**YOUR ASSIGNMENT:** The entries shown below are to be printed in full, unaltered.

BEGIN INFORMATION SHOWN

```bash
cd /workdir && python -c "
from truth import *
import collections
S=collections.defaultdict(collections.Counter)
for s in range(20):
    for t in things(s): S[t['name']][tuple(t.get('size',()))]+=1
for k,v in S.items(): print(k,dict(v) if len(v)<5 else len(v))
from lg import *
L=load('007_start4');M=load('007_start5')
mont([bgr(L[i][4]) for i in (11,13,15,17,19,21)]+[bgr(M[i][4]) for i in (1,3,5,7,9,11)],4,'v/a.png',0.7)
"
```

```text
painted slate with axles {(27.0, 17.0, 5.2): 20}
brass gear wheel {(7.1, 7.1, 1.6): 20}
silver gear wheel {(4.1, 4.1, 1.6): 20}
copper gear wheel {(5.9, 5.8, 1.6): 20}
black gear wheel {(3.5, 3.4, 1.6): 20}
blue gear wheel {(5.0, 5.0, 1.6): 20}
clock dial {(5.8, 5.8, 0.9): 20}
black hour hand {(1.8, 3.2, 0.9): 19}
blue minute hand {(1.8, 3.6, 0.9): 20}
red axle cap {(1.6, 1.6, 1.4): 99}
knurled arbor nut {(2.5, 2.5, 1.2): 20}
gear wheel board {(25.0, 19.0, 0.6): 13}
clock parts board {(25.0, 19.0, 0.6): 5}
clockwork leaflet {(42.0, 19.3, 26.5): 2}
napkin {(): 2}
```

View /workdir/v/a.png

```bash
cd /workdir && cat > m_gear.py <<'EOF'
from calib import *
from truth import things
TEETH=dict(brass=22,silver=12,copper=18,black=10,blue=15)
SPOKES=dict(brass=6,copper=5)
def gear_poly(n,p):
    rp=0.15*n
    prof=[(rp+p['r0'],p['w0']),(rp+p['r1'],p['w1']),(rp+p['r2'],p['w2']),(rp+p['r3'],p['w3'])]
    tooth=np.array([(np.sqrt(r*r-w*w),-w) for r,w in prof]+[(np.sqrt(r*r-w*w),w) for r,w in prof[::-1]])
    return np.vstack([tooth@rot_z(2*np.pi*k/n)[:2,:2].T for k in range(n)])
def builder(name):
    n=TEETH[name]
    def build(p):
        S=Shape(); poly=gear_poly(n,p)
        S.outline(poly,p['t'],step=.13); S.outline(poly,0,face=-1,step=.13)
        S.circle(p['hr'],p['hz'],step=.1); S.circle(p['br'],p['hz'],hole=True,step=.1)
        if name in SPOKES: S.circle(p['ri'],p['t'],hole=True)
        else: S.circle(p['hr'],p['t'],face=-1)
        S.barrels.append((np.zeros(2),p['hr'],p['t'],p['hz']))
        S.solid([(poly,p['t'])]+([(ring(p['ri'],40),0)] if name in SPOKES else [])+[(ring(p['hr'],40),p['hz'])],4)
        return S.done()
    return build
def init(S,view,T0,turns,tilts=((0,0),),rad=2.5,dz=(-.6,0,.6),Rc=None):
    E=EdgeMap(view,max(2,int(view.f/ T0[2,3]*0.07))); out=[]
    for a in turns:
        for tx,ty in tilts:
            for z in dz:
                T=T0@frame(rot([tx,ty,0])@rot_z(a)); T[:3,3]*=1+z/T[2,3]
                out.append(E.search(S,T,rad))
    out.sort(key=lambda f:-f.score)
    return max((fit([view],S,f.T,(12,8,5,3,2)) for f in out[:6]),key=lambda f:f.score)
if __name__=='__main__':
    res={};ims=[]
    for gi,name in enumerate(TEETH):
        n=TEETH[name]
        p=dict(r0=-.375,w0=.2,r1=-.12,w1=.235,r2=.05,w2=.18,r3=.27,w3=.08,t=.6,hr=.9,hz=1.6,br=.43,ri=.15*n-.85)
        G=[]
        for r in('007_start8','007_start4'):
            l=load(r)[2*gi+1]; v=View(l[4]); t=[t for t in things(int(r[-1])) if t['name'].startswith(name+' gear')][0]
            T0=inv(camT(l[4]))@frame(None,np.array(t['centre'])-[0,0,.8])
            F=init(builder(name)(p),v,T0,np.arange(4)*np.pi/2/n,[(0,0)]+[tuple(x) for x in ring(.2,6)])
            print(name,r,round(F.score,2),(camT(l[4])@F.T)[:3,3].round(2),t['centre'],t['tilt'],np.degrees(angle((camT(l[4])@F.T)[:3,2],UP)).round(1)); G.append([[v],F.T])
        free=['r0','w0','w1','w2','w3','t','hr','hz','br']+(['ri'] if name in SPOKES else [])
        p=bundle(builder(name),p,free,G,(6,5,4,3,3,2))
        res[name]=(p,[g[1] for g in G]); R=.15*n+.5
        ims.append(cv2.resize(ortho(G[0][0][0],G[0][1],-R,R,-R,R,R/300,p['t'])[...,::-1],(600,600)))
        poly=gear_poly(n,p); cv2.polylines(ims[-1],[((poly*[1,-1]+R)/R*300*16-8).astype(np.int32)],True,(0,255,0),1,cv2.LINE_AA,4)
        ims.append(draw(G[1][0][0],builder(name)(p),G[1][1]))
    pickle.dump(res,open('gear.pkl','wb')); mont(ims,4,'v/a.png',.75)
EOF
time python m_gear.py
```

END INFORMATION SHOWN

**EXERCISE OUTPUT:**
```bash
cd /workdir && python -c "
from truth import *
import collections
S=collections.defaultdict(collections.Counter)
for s in range(20):
    for t in things(s): S[t['name']][tuple(t.get('size',()))]+=1
for k,v in S.items(): print(k,dict(v) if len(v)<5 else len(v))
from lg import *
L=load('007_start4');M=load('007_start5')
mont([bgr(L[i][4]) for i in (11,13,15,17,19,21)]+[bgr(M[i][4]) for i in (1,3,5,7,9,11)],4,'v/a.png',0.7)
"
```

```text
painted slate with axles {(27.0, 17.0, 5.2): 20}
brass gear wheel {(7.1, 7.1, 1.6): 20}
silver gear wheel {(4.1, 4.1, 1.6): 20}
copper gear wheel {(5.9, 5.8, 1.6): 20}
black gear wheel {(3.5, 3.4, 1.6): 20}
blue gear wheel {(5.0, 5.0, 1.6): 20}
clock dial {(5.8, 5.8, 0.9): 20}
black hour hand {(1.8, 3.2, 0.9): 19}
blue minute hand {(1.8, 3.6, 0.9): 20}
red axle cap {(1.6, 1.6, 1.4): 99}
knurled arbor nut {(2.5, 2.5, 1.2): 20}
gear wheel board {(25.0, 19.0, 0.6): 13}
clock parts board {(25.0, 19.0, 0.6): 5}
clockwork leaflet {(42.0, 19.3, 26.5): 2}
napkin {(): 2}
```

View /workdir/v/a.png

```bash
cd /workdir && cat > m_gear.py <<'EOF'
from calib import *
from truth import things
TEETH=dict(brass=22,silver=12,copper=18,black=10,blue=15)
SPOKES=dict(brass=6,copper=5)
def gear_poly(n,p):
    rp=0.15*n
    prof=[(rp+p['r0'],p['w0']),(rp+p['r1'],p['w1']),(rp+p['r2'],p['w2']),(rp+p['r3'],p['w3'])]
    tooth=np.array([(np.sqrt(r*r-w*w),-w) for r,w in prof]+[(np.sqrt(r*r-w*w),w) for r,w in prof[::-1]])
    return np.vstack([tooth@rot_z(2*np.pi*k/n)[:2,:2].T for k in range(n)])
def builder(name):
    n=TEETH[name]
    def build(p):
        S=Shape(); poly=gear_poly(n,p)
        S.outline(poly,p['t'],step=.13); S.outline(poly,0,face=-1,step=.13)
        S.circle(p['hr'],p['hz'],step=.1); S.circle(p['br'],p['hz'],hole=True,step=.1)
        if name in SPOKES: S.circle(p['ri'],p['t'],hole=True)
        else: S.circle(p['hr'],p['t'],face=-1)
        S.barrels.append((np.zeros(2),p['hr'],p['t'],p['hz']))
        S.solid([(poly,p['t'])]+([(ring(p['ri'],40),0)] if name in SPOKES else [])+[(ring(p['hr'],40),p['hz'])],4)
        return S.done()
    return build
def init(S,view,T0,turns,tilts=((0,0),),rad=2.5,dz=(-.6,0,.6),Rc=None):
    E=EdgeMap(view,max(2,int(view.f/ T0[2,3]*0.07))); out=[]
    for a in turns:
        for tx,ty in tilts:
            for z in dz:
                T=T0@frame(rot([tx,ty,0])@rot_z(a)); T[:3,3]*=1+z/T[2,3]
                out.append(E.search(S,T,rad))
    out.sort(key=lambda f:-f.score)
    return max((fit([view],S,f.T,(12,8,5,3,2)) for f in out[:6]),key=lambda f:f.score)
if __name__=='__main__':
    res={};ims=[]
    for gi,name in enumerate(TEETH):
        n=TEETH[name]
        p=dict(r0=-.375,w0=.2,r1=-.12,w1=.235,r2=.05,w2=.18,r3=.27,w3=.08,t=.6,hr=.9,hz=1.6,br=.43,ri=.15*n-.85)
        G=[]
        for r in('007_start8','007_start4'):
            l=load(r)[2*gi+1]; v=View(l[4]); t=[t for t in things(int(r[-1])) if t['name'].startswith(name+' gear')][0]
            T0=inv(camT(l[4]))@frame(None,np.array(t['centre'])-[0,0,.8])
            F=init(builder(name)(p),v,T0,np.arange(4)*np.pi/2/n,[(0,0)]+[tuple(x) for x in ring(.2,6)])
            print(name,r,round(F.score,2),(camT(l[4])@F.T)[:3,3].round(2),t['centre'],t['tilt'],np.degrees(angle((camT(l[4])@F.T)[:3,2],UP)).round(1)); G.append([[v],F.T])
        free=['r0','w0','w1','w2','w3','t','hr','hz','br']+(['ri'] if name in SPOKES else [])
        p=bundle(builder(name),p,free,G,(6,5,4,3,3,2))
        res[name]=(p,[g[1] for g in G]); R=.15*n+.5
        ims.append(cv2.resize(ortho(G[0][0][0],G[0][1],-R,R,-R,R,R/300,p['t'])[...,::-1],(600,600)))
        poly=gear_poly(n,p); cv2.polylines(ims[-1],[((poly*[1,-1]+R)/R*300*16-8).astype(np.int32)],True,(0,255,0),1,cv2.LINE_AA,4)
        ims.append(draw(G[1][0][0],builder(name)(p),G[1][1]))
    pickle.dump(res,open('gear.pkl','wb')); mont(ims,4,'v/a.png',.75)
EOF
time python m_gear.py
```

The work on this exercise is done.